I have a .data and I need to re-organise it so that 3 consecutive lines are joined together in a single line. Just to be clear, I have the following ...

D611102 = 'SVM_PRS_Hydr_L01', T = 0.0,
C = 3.341441E-006 * Cp_SVM_PRS_Pi001 * Dens_SVM_PRS_Pi001,
A = 0.007425, ALP = 1.000000, EPS = 1.000000,
FX = -0.355305, FY = 0.857782, FZ = 0.282590;

...and so on

and I need all that in a single line:

D611102 = 'SVM_PRS_Hydr_L01', T = 0.0,C = 3.341441E-006 * Cp_SVM_PRS_Pi001 ...

and I need it through all the document. Is there a fast way to do so?

The other difficulty is that all the info to be joined are sometimes in 3 different lines and sometimes in 2 or 4 different lines. The only thing I have is that each line is identified by a D.... Is it possible to do it? How?

Basically each new line should start with D611102 that is the node number. And I need a single big line with T = ..., C = ..., till FZ = .... ,etc.
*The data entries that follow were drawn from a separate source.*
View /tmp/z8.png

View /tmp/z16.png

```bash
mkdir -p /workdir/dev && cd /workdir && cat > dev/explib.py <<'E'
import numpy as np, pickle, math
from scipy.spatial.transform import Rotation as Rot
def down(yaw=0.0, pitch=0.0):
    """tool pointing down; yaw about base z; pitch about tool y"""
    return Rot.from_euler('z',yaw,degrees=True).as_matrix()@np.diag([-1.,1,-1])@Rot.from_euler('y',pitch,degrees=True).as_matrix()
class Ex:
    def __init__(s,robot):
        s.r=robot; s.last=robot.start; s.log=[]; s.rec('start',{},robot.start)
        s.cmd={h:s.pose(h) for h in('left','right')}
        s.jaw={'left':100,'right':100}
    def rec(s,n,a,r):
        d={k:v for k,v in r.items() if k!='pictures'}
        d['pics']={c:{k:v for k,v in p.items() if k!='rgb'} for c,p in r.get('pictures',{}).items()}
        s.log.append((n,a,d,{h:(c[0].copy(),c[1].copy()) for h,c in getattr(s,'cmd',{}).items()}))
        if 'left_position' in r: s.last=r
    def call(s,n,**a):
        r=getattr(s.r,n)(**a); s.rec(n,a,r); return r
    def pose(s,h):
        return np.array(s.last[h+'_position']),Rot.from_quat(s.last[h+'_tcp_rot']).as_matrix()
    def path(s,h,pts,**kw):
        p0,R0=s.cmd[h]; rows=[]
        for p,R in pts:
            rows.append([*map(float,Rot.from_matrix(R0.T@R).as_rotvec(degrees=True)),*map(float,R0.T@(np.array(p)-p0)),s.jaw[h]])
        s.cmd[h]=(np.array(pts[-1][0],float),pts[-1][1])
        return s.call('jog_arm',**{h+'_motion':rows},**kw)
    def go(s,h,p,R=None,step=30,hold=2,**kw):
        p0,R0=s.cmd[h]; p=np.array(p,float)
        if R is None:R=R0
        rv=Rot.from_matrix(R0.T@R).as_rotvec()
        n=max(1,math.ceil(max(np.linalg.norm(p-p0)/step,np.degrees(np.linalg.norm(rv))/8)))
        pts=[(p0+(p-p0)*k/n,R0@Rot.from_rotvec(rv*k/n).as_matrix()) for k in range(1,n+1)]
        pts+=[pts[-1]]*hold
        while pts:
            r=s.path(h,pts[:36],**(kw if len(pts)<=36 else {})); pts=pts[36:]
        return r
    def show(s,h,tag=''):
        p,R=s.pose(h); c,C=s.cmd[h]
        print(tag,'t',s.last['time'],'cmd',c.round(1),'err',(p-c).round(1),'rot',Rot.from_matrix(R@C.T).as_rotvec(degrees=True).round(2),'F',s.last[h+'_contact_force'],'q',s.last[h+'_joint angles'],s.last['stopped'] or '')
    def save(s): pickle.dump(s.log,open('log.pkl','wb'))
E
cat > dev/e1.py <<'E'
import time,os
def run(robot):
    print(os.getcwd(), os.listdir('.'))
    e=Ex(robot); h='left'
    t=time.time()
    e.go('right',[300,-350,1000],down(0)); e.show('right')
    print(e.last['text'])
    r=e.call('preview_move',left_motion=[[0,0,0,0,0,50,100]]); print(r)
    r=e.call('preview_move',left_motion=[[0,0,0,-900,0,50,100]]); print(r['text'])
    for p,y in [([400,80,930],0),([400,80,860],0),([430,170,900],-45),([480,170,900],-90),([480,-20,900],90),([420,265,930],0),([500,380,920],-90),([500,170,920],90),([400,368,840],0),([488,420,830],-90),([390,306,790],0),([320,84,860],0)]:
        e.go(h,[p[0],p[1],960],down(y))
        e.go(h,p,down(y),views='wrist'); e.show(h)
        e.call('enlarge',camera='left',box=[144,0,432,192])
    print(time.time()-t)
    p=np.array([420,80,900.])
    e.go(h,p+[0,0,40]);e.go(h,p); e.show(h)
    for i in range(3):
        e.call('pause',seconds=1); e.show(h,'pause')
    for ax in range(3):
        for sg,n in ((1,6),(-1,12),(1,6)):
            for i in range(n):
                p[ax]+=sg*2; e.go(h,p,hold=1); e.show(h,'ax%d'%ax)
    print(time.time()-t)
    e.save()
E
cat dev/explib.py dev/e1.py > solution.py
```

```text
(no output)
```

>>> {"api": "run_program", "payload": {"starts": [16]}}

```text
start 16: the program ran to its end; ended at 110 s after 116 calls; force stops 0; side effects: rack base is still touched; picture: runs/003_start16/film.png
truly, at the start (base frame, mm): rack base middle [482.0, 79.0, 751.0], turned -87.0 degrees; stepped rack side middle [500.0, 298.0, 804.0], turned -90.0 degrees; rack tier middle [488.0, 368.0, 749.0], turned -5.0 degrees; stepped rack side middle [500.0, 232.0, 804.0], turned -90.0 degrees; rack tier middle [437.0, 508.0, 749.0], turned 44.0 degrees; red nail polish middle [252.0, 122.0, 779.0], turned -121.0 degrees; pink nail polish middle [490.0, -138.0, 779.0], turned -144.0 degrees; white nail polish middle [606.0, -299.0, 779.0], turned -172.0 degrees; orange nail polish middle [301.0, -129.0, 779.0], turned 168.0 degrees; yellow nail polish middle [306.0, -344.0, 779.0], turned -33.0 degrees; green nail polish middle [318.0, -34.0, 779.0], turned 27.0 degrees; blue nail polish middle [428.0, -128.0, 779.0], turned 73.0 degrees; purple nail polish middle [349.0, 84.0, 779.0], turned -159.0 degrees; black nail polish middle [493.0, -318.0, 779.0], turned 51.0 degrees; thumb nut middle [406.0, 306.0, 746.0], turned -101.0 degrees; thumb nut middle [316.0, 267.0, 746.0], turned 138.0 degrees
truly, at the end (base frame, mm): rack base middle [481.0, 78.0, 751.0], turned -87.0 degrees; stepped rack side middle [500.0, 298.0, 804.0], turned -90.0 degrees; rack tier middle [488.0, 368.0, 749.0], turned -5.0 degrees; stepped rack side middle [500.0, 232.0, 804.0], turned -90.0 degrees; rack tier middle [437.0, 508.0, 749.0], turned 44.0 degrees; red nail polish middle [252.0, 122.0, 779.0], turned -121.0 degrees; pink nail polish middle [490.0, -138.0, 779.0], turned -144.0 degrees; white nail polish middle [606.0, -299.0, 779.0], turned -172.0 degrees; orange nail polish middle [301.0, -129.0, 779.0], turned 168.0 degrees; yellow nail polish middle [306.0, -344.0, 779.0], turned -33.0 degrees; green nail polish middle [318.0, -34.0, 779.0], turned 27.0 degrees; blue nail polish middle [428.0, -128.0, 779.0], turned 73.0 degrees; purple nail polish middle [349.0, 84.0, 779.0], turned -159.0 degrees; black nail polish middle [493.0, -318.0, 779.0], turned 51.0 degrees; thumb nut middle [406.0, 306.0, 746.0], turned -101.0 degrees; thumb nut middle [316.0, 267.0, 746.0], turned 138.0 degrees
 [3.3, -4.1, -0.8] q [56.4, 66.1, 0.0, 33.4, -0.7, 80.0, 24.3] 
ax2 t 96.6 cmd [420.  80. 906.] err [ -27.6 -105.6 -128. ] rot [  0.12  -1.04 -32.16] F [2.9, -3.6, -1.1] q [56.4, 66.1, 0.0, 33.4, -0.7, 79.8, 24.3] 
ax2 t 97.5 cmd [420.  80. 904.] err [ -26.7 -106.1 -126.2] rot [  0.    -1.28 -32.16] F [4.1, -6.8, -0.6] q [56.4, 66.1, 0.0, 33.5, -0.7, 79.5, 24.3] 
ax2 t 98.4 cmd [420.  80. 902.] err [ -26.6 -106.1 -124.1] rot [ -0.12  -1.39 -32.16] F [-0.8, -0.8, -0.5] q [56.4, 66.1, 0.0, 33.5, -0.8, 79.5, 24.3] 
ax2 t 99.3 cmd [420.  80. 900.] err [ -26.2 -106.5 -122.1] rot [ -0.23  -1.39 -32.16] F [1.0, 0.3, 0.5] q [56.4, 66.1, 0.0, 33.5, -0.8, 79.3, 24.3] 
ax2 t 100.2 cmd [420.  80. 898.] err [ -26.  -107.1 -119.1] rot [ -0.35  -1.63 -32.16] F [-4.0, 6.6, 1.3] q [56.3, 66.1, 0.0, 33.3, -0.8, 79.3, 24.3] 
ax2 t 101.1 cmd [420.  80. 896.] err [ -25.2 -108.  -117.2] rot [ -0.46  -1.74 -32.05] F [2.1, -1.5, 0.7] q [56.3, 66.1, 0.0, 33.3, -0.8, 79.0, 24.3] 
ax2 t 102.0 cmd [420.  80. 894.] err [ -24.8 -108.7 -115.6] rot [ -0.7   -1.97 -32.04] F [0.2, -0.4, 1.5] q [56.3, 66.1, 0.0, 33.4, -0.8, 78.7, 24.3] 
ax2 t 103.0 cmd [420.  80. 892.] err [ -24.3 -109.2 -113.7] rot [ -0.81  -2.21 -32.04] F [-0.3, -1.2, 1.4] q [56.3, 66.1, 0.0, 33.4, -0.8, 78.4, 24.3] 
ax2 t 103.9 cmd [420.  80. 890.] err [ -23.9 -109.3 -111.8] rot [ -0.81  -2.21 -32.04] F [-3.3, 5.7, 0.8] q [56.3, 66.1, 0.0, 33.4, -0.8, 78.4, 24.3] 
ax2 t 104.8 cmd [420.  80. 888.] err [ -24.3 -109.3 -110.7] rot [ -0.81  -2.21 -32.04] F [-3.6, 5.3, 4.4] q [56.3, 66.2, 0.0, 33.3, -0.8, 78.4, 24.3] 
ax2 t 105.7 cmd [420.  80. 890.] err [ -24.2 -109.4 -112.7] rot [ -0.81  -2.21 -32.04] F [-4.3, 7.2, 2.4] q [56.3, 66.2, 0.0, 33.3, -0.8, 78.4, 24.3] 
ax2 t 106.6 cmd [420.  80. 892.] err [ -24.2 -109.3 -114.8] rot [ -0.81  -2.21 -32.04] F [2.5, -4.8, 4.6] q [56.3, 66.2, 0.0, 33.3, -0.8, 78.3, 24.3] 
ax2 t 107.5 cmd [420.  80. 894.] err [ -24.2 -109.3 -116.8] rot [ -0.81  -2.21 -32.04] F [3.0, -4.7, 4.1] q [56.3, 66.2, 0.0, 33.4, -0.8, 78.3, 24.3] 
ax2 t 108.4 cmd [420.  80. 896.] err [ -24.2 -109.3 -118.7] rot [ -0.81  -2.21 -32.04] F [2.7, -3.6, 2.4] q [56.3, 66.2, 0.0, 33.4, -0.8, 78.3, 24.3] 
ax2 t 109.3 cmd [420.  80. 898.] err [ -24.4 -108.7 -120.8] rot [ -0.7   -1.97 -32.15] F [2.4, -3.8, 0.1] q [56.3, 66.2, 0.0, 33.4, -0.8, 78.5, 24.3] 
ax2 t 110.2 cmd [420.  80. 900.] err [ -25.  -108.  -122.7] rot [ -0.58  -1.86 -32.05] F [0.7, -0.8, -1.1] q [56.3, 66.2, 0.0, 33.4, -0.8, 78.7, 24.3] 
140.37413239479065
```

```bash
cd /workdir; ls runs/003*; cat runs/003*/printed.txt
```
Each full line must have all the data till the ;

To be more clear, I have the following: ...

   D611102 = 'SVM_PRS_Hydr_L01', T = 0.0,
     C = 3.341441E-006 * Cp_SVM_PRS_Pi001 * Dens_SVM_PRS_Pi001,
     A = 0.007425, ALP = 1.000000, EPS = 1.000000,
     FX = -0.355305, FY = 0.857782, FZ = 0.282590;
    D611103 = 'SVM_PRS_Hydr_L01', T = 0.0,
     C = 3.341441E-006 * Cp_SVM_PRS_Pi001 * Dens_SVM_PRS_Pi001,
     A = 0.007425, ALP = 1.000000, EPS = 1.000000,
     FX = -0.656518, FY = 0.656518, FZ = 0.282590;

... etc ... And I need this:

D611102 = 'SVM_PRS_Hydr_L01', T = 0.0,C = 3.341441E-006 * Cp_SVM_PRS_Pi001 * Dens_SVM_PRS_Pi001,A = 0.007425, ALP = 1.000000, EPS = 1.000000,FX = -0.355305, FY = 0.857782, FZ = 0.282590; (all in a single line)
D611103 = 'SVM_PRS_Hydr_L01', T = 0.0,C = 3.341441E-006 * Cp_SVM_PRS_Pi001 * Dens_SVM_PRS_Pi001,A = 0.007425, ALP = 1.000000, EPS = 1.000000,FX = -0.656518, FY = 0.656518, FZ = 0.282590; 

(all in a single line) and so on for the whole document.

3
  • Please edit and clarify. Do you want all the data of the file one one, single, long line? Do you want every occurrence of D to be on a different line? What about the Dens_SVM_PRS_Pi001 in your example? Or is it that lines are defined as starting with a D and ending with a ;? If so, can we be sure that there are no ; in between?
    – terdon
    Dec 9, 2015 at 10:05
  • Ok, basically each new line should start with D611102 that is the node number. And I need a single big line with T = ..., C = ..., till FZ = .... and yes, each full line must have all the info till the ;
    – sarde88
    Dec 9, 2015 at 10:09
  • Hi sande88 did you have the chance to try the options? Dec 11, 2015 at 7:39

2 Answers 2

2

If I understand correctly, you basically want to remove all line breaks that don't occur directly after a ;. If so, you can do:

perl -pe 's/(?<!;)\s*\n/ /' file > newfile

Or, to edit the file in place, use -i:

perl -i.bak -pe 's/(?<!;)\s*\n/ /' file

The above will make the changes to file and create a backup of the original called file.bak. To skip creating the backup just use -i alone, without an extension.

Explanation

The -p means "print every input line after applying the script given by -e. The s/// is the substitution operator. Its general format is s/pattern/replacement/ and will replace pattern with replacement.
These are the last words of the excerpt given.